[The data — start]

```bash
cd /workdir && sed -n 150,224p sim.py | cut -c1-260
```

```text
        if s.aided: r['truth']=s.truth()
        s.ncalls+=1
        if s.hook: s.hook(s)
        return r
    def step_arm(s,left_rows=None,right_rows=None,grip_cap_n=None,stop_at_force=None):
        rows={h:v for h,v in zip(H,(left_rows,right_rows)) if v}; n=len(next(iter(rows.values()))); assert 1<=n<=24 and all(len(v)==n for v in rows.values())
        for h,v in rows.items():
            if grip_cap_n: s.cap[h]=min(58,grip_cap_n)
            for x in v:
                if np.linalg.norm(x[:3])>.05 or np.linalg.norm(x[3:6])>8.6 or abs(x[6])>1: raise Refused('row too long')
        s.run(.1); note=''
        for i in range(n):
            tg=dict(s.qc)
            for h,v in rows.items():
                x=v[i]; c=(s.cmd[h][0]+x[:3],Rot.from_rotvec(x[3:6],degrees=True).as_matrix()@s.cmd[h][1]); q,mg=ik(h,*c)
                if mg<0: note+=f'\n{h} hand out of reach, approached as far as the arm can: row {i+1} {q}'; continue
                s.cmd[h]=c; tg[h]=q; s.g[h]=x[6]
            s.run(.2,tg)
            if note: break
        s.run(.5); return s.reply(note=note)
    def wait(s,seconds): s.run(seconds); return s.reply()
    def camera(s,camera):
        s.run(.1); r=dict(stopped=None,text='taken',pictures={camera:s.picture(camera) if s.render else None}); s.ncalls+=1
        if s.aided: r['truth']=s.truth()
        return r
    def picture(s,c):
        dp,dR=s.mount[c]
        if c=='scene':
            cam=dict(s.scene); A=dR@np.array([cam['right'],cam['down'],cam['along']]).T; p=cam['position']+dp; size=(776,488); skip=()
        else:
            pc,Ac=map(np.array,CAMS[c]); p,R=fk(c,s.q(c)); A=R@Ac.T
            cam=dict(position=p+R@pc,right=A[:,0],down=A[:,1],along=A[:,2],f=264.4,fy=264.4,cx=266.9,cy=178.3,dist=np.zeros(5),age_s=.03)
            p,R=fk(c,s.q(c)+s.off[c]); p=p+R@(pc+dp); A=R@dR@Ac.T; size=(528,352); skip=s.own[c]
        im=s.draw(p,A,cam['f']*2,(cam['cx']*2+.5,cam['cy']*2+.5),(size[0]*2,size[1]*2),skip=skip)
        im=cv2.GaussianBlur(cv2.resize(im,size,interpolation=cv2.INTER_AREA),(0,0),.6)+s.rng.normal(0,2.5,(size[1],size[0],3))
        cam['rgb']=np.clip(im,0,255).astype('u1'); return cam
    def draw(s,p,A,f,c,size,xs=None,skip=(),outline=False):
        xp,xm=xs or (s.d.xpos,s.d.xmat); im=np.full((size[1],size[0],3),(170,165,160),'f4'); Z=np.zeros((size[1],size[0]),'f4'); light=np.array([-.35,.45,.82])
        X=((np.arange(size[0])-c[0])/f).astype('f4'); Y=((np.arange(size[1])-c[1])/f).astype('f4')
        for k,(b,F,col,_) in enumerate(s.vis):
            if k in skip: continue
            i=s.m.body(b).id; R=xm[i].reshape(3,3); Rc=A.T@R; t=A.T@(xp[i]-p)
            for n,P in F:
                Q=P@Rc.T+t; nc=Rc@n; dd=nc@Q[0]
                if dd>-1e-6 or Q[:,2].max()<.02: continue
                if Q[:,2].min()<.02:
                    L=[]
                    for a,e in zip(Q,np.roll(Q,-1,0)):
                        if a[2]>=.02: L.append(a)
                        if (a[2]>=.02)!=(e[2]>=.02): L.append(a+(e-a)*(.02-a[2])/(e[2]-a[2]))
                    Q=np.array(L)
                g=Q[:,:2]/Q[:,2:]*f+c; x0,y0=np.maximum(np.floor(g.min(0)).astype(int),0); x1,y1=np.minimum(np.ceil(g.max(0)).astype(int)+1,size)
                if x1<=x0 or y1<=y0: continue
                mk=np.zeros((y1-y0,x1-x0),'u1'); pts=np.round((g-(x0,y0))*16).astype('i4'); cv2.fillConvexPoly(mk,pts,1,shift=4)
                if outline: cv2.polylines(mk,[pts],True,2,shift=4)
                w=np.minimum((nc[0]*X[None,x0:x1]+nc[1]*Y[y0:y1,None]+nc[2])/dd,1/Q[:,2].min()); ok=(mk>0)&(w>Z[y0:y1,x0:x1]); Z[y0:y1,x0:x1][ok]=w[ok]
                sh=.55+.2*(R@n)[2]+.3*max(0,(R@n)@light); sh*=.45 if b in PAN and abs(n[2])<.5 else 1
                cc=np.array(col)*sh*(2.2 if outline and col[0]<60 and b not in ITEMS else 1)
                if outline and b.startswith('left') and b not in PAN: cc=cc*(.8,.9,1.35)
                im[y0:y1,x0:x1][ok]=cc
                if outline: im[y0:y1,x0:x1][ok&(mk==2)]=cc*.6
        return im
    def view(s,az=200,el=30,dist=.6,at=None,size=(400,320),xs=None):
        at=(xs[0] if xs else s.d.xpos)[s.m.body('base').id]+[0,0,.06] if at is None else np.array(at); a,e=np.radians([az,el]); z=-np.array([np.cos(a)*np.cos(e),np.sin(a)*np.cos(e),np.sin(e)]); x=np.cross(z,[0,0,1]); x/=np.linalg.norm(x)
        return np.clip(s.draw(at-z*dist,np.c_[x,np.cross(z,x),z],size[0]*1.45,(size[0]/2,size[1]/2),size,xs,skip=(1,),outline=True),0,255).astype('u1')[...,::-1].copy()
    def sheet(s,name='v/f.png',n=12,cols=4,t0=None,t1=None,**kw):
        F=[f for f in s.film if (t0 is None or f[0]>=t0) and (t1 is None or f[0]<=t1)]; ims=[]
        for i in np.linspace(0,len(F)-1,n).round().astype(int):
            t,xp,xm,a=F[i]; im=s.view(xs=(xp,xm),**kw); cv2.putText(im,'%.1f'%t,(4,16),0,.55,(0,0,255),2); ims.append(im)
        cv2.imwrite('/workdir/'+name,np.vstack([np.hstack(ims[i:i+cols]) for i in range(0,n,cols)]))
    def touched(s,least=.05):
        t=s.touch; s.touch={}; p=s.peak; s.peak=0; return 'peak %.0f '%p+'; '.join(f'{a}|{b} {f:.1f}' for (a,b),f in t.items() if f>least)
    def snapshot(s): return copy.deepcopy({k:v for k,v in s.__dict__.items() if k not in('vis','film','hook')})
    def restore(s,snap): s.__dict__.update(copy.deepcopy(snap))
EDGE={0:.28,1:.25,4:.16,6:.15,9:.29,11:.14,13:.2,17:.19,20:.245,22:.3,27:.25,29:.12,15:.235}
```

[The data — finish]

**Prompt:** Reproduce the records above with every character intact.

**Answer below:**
```bash
cd /workdir && sed -n 150,224p sim.py | cut -c1-260
```

```text
        if s.aided: r['truth']=s.truth()
        s.ncalls+=1
        if s.hook: s.hook(s)
        return r
    def step_arm(s,left_rows=None,right_rows=None,grip_cap_n=None,stop_at_force=None):
        rows={h:v for h,v in zip(H,(left_rows,right_rows)) if v}; n=len(next(iter(rows.values()))); assert 1<=n<=24 and all(len(v)==n for v in rows.values())
        for h,v in rows.items():
            if grip_cap_n: s.cap[h]=min(58,grip_cap_n)
            for x in v:
                if np.linalg.norm(x[:3])>.05 or np.linalg.norm(x[3:6])>8.6 or abs(x[6])>1: raise Refused('row too long')
        s.run(.1); note=''
        for i in range(n):
            tg=dict(s.qc)
            for h,v in rows.items():
                x=v[i]; c=(s.cmd[h][0]+x[:3],Rot.from_rotvec(x[3:6],degrees=True).as_matrix()@s.cmd[h][1]); q,mg=ik(h,*c)
                if mg<0: note+=f'\n{h} hand out of reach, approached as far as the arm can: row {i+1} {q}'; continue
                s.cmd[h]=c; tg[h]=q; s.g[h]=x[6]
            s.run(.2,tg)
            if note: break
        s.run(.5); return s.reply(note=note)
    def wait(s,seconds): s.run(seconds); return s.reply()
    def camera(s,camera):
        s.run(.1); r=dict(stopped=None,text='taken',pictures={camera:s.picture(camera) if s.render else None}); s.ncalls+=1
        if s.aided: r['truth']=s.truth()
        return r
    def picture(s,c):
        dp,dR=s.mount[c]
        if c=='scene':
            cam=dict(s.scene); A=dR@np.array([cam['right'],cam['down'],cam['along']]).T; p=cam['position']+dp; size=(776,488); skip=()
        else:
            pc,Ac=map(np.array,CAMS[c]); p,R=fk(c,s.q(c)); A=R@Ac.T
            cam=dict(position=p+R@pc,right=A[:,0],down=A[:,1],along=A[:,2],f=264.4,fy=264.4,cx=266.9,cy=178.3,dist=np.zeros(5),age_s=.03)
            p,R=fk(c,s.q(c)+s.off[c]); p=p+R@(pc+dp); A=R@dR@Ac.T; size=(528,352); skip=s.own[c]
        im=s.draw(p,A,cam['f']*2,(cam['cx']*2+.5,cam['cy']*2+.5),(size[0]*2,size[1]*2),skip=skip)
        im=cv2.GaussianBlur(cv2.resize(im,size,interpolation=cv2.INTER_AREA),(0,0),.6)+s.rng.normal(0,2.5,(size[1],size[0],3))
        cam['rgb']=np.clip(im,0,255).astype('u1'); return cam
    def draw(s,p,A,f,c,size,xs=None,skip=(),outline=False):
        xp,xm=xs or (s.d.xpos,s.d.xmat); im=np.full((size[1],size[0],3),(170,165,160),'f4'); Z=np.zeros((size[1],size[0]),'f4'); light=np.array([-.35,.45,.82])
        X=((np.arange(size[0])-c[0])/f).astype('f4'); Y=((np.arange(size[1])-c[1])/f).astype('f4')
        for k,(b,F,col,_) in enumerate(s.vis):
            if k in skip: continue
            i=s.m.body(b).id; R=xm[i].reshape(3,3); Rc=A.T@R; t=A.T@(xp[i]-p)
            for n,P in F:
                Q=P@Rc.T+t; nc=Rc@n; dd=nc@Q[0]
                if dd>-1e-6 or Q[:,2].max()<.02: continue
                if Q[:,2].min()<.02:
                    L=[]
                    for a,e in zip(Q,np.roll(Q,-1,0)):
                        if a[2]>=.02: L.append(a)
                        if (a[2]>=.02)!=(e[2]>=.02): L.append(a+(e-a)*(.02-a[2])/(e[2]-a[2]))
                    Q=np.array(L)
                g=Q[:,:2]/Q[:,2:]*f+c; x0,y0=np.maximum(np.floor(g.min(0)).astype(int),0); x1,y1=np.minimum(np.ceil(g.max(0)).astype(int)+1,size)
                if x1<=x0 or y1<=y0: continue
                mk=np.zeros((y1-y0,x1-x0),'u1'); pts=np.round((g-(x0,y0))*16).astype('i4'); cv2.fillConvexPoly(mk,pts,1,shift=4)
                if outline: cv2.polylines(mk,[pts],True,2,shift=4)
                w=np.minimum((nc[0]*X[None,x0:x1]+nc[1]*Y[y0:y1,None]+nc[2])/dd,1/Q[:,2].min()); ok=(mk>0)&(w>Z[y0:y1,x0:x1]); Z[y0:y1,x0:x1][ok]=w[ok]
                sh=.55+.2*(R@n)[2]+.3*max(0,(R@n)@light); sh*=.45 if b in PAN and abs(n[2])<.5 else 1
                cc=np.array(col)*sh*(2.2 if outline and col[0]<60 and b not in ITEMS else 1)
                if outline and b.startswith('left') and b not in PAN: cc=cc*(.8,.9,1.35)
                im[y0:y1,x0:x1][ok]=cc
                if outline: im[y0:y1,x0:x1][ok&(mk==2)]=cc*.6
        return im
    def view(s,az=200,el=30,dist=.6,at=None,size=(400,320),xs=None):
        at=(xs[0] if xs else s.d.xpos)[s.m.body('base').id]+[0,0,.06] if at is None else np.array(at); a,e=np.radians([az,el]); z=-np.array([np.cos(a)*np.cos(e),np.sin(a)*np.cos(e),np.sin(e)]); x=np.cross(z,[0,0,1]); x/=np.linalg.norm(x)
        return np.clip(s.draw(at-z*dist,np.c_[x,np.cross(z,x),z],size[0]*1.45,(size[0]/2,size[1]/2),size,xs,skip=(1,),outline=True),0,255).astype('u1')[...,::-1].copy()
    def sheet(s,name='v/f.png',n=12,cols=4,t0=None,t1=None,**kw):
        F=[f for f in s.film if (t0 is None or f[0]>=t0) and (t1 is None or f[0]<=t1)]; ims=[]
        for i in np.linspace(0,len(F)-1,n).round().astype(int):
            t,xp,xm,a=F[i]; im=s.view(xs=(xp,xm),**kw); cv2.putText(im,'%.1f'%t,(4,16),0,.55,(0,0,255),2); ims.append(im)
        cv2.imwrite('/workdir/'+name,np.vstack([np.hstack(ims[i:i+cols]) for i in range(0,n,cols)]))
    def touched(s,least=.05):
        t=s.touch; s.touch={}; p=s.peak; s.peak=0; return 'peak %.0f '%p+'; '.join(f'{a}|{b} {f:.1f}' for (a,b),f in t.items() if f>least)
    def snapshot(s): return copy.deepcopy({k:v for k,v in s.__dict__.items() if k not in('vis','film','hook')})
    def restore(s,snap): s.__dict__.update(copy.deepcopy(snap))
EDGE={0:.28,1:.25,4:.16,6:.15,9:.29,11:.14,13:.2,17:.19,20:.245,22:.3,27:.25,29:.12,15:.235}
```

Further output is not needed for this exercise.